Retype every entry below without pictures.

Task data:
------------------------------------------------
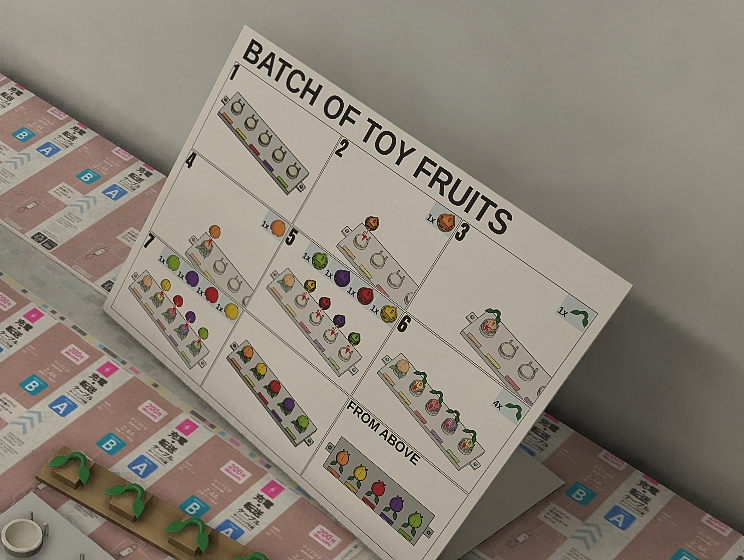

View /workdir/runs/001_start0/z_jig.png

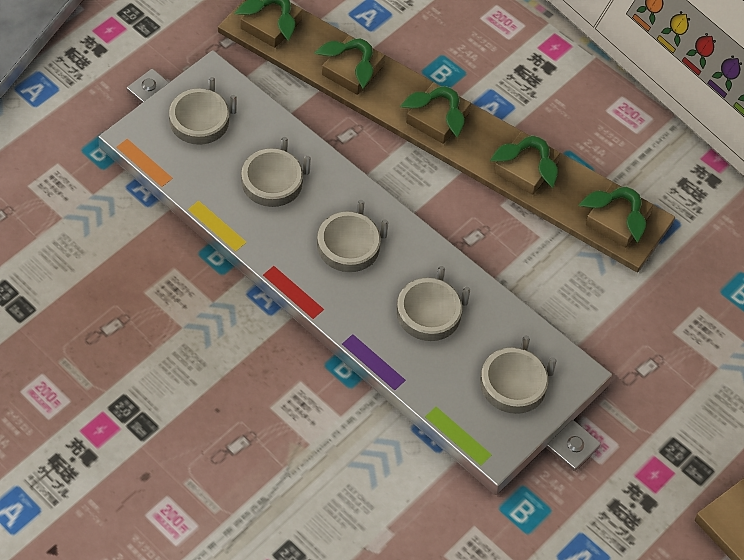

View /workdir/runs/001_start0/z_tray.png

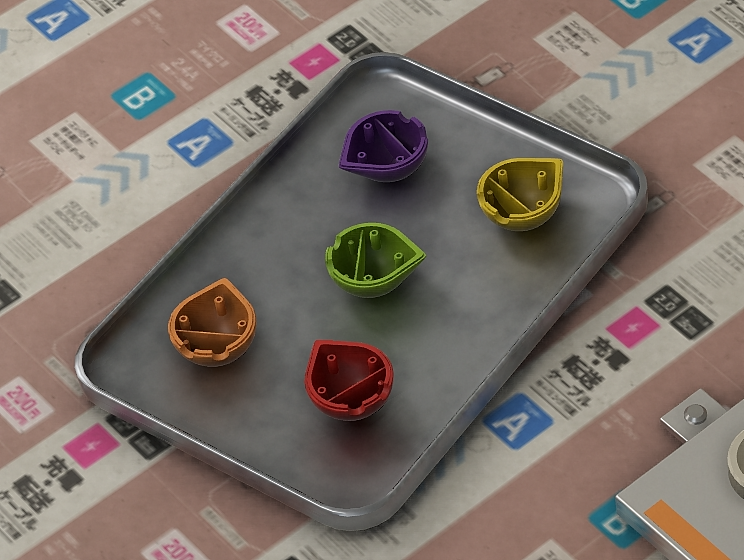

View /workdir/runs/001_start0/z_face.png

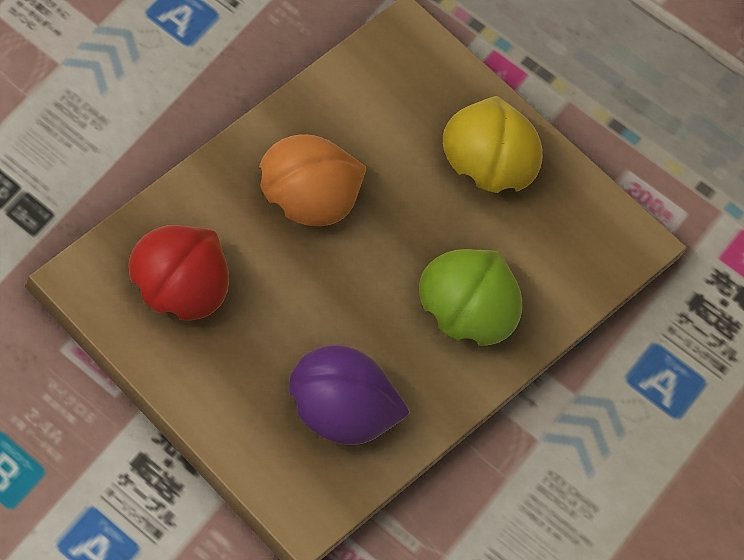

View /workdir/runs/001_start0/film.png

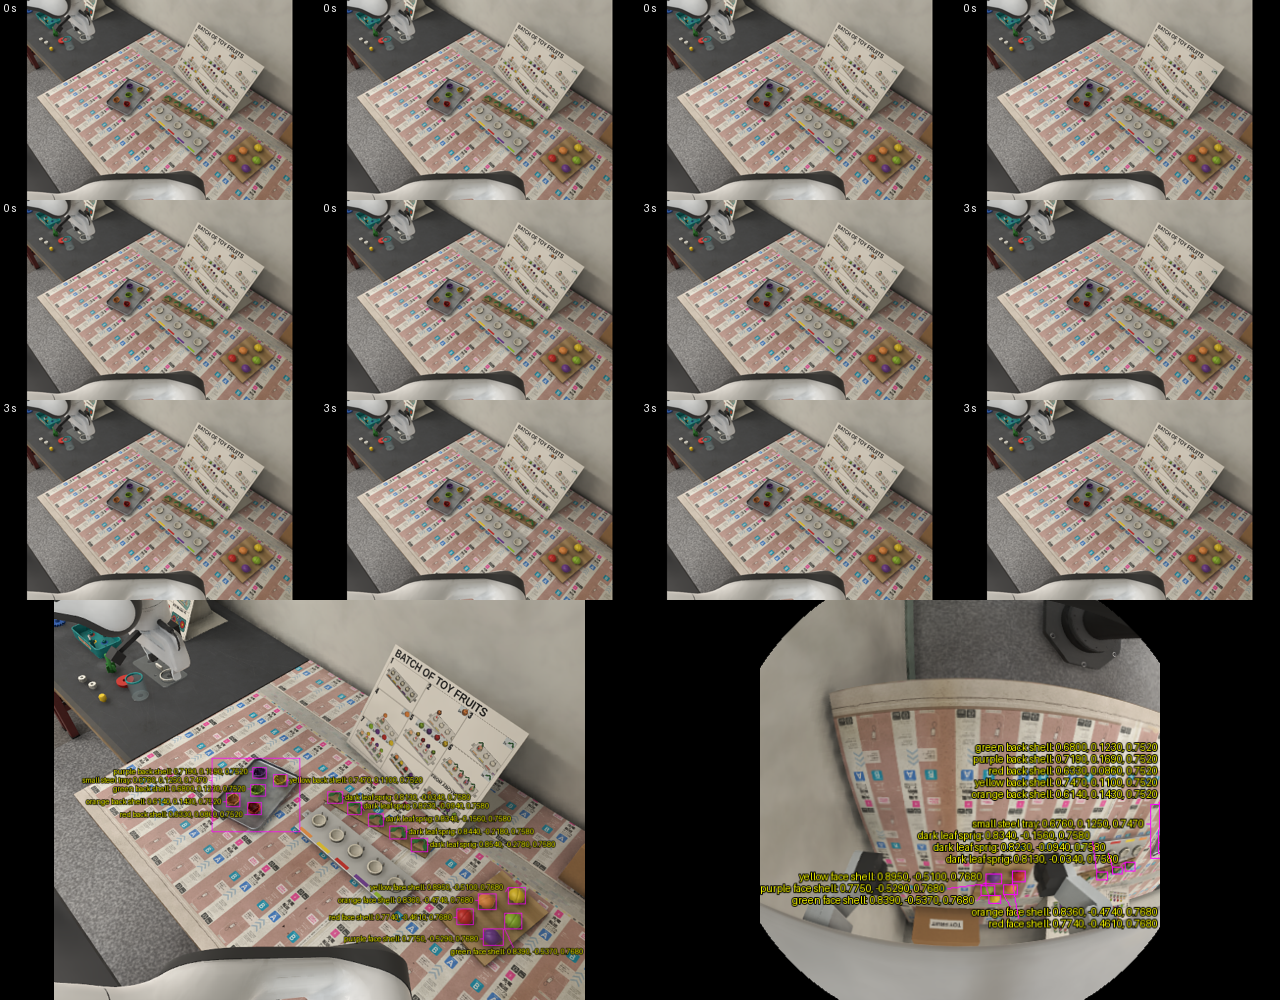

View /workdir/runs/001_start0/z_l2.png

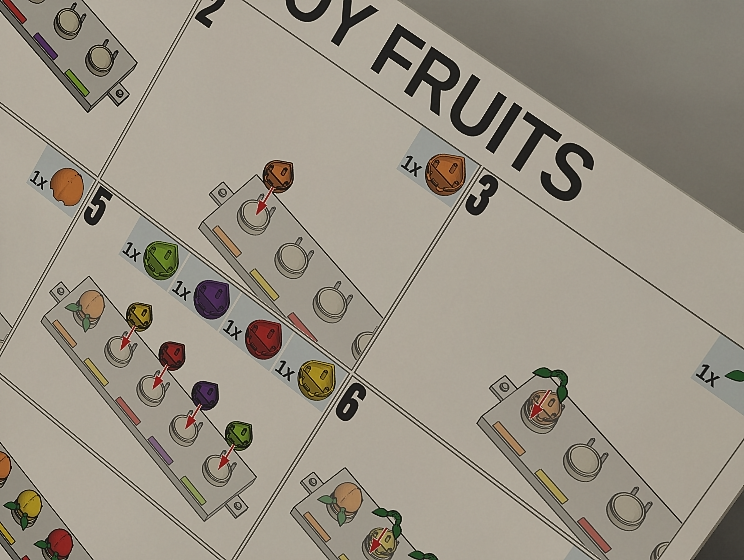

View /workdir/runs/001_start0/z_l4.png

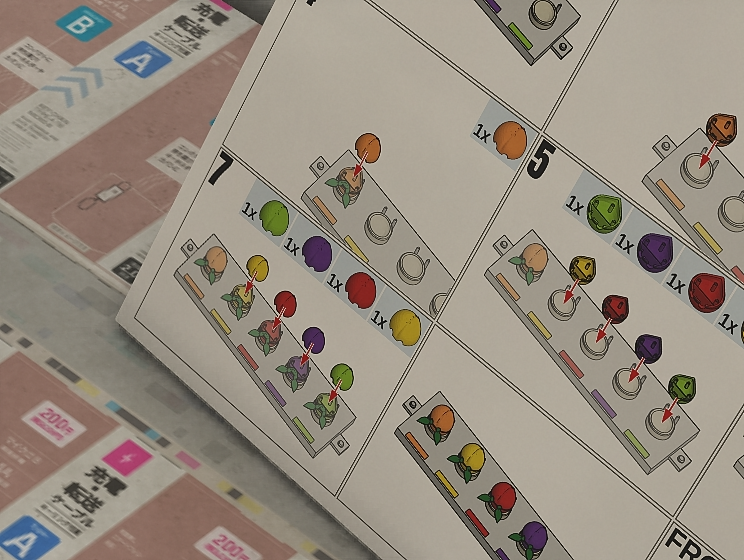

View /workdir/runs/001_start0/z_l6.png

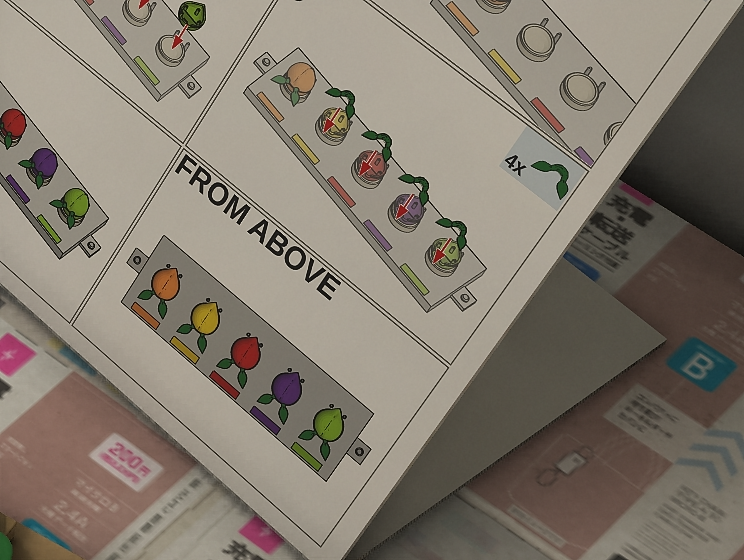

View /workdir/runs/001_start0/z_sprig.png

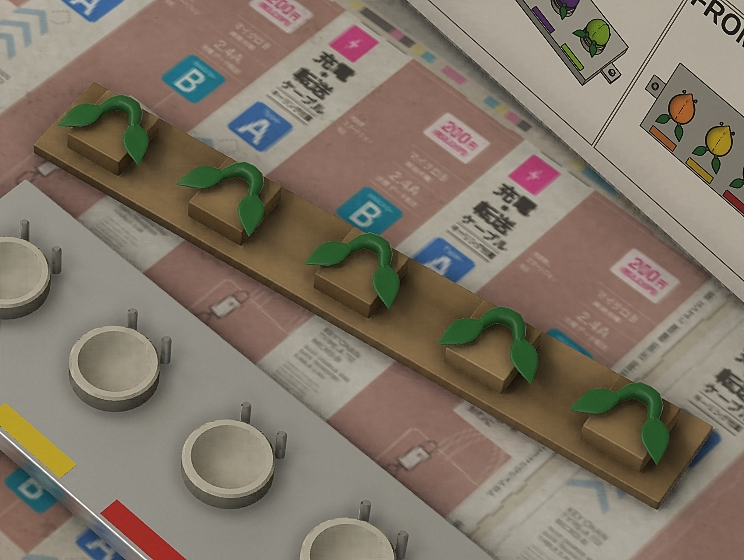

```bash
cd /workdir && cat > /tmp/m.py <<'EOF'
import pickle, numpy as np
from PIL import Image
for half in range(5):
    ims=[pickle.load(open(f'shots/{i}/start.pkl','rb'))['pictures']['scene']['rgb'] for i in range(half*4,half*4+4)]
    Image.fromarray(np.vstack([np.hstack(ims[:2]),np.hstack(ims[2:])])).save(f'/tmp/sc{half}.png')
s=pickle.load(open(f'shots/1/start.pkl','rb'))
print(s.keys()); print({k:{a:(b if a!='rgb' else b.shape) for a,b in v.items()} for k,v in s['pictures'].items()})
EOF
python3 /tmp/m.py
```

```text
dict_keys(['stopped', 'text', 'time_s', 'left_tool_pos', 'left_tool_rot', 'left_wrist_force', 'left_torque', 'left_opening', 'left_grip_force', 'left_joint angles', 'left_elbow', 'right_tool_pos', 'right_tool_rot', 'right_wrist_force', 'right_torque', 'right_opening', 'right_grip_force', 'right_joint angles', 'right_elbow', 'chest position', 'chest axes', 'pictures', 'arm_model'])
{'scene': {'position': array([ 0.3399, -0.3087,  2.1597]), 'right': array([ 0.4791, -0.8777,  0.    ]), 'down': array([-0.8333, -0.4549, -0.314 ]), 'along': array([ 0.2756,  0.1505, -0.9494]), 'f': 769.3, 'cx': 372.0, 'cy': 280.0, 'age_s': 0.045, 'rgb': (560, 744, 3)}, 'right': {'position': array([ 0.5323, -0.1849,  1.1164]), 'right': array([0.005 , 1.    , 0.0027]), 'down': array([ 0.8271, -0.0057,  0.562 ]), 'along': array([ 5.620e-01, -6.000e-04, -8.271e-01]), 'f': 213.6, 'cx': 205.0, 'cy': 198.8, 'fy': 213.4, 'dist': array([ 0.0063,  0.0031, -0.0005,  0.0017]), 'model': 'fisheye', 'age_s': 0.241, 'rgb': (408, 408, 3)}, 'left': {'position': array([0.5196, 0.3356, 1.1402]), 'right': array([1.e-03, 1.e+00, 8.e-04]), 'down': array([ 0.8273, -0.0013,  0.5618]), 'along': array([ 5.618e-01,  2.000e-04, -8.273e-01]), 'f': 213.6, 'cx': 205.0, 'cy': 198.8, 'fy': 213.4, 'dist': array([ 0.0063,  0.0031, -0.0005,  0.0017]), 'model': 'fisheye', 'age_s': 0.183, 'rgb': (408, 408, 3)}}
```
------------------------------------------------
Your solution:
View /workdir/runs/001_start0/z_jig.png


View /workdir/runs/001_start0/z_tray.png


View /workdir/runs/001_start0/z_face.png


View /workdir/runs/001_start0/film.png


View /workdir/runs/001_start0/z_l2.png


View /workdir/runs/001_start0/z_l4.png


View /workdir/runs/001_start0/z_l6.png


View /workdir/runs/001_start0/z_sprig.png


```bash
cd /workdir && cat > /tmp/m.py <<'EOF'
import pickle, numpy as np
from PIL import Image
for half in range(5):
    ims=[pickle.load(open(f'shots/{i}/start.pkl','rb'))['pictures']['scene']['rgb'] for i in range(half*4,half*4+4)]
    Image.fromarray(np.vstack([np.hstack(ims[:2]),np.hstack(ims[2:])])).save(f'/tmp/sc{half}.png')
s=pickle.load(open(f'shots/1/start.pkl','rb'))
print(s.keys()); print({k:{a:(b if a!='rgb' else b.shape) for a,b in v.items()} for k,v in s['pictures'].items()})
EOF
python3 /tmp/m.py
```

```text
dict_keys(['stopped', 'text', 'time_s', 'left_tool_pos', 'left_tool_rot', 'left_wrist_force', 'left_torque', 'left_opening', 'left_grip_force', 'left_joint angles', 'left_elbow', 'right_tool_pos', 'right_tool_rot', 'right_wrist_force', 'right_torque', 'right_opening', 'right_grip_force', 'right_joint angles', 'right_elbow', 'chest position', 'chest axes', 'pictures', 'arm_model'])
{'scene': {'position': array([ 0.3399, -0.3087,  2.1597]), 'right': array([ 0.4791, -0.8777,  0.    ]), 'down': array([-0.8333, -0.4549, -0.314 ]), 'along': array([ 0.2756,  0.1505, -0.9494]), 'f': 769.3, 'cx': 372.0, 'cy': 280.0, 'age_s': 0.045, 'rgb': (560, 744, 3)}, 'right': {'position': array([ 0.5323, -0.1849,  1.1164]), 'right': array([0.005 , 1.    , 0.0027]), 'down': array([ 0.8271, -0.0057,  0.562 ]), 'along': array([ 5.620e-01, -6.000e-04, -8.271e-01]), 'f': 213.6, 'cx': 205.0, 'cy': 198.8, 'fy': 213.4, 'dist': array([ 0.0063,  0.0031, -0.0005,  0.0017]), 'model': 'fisheye', 'age_s': 0.241, 'rgb': (408, 408, 3)}, 'left': {'position': array([0.5196, 0.3356, 1.1402]), 'right': array([1.e-03, 1.e+00, 8.e-04]), 'down': array([ 0.8273, -0.0013,  0.5618]), 'along': array([ 5.618e-01,  2.000e-04, -8.273e-01]), 'f': 213.6, 'cx': 205.0, 'cy': 198.8, 'fy': 213.4, 'dist': array([ 0.0063,  0.0031, -0.0005,  0.0017]), 'model': 'fisheye', 'age_s': 0.183, 'rgb': (408, 408, 3)}}
```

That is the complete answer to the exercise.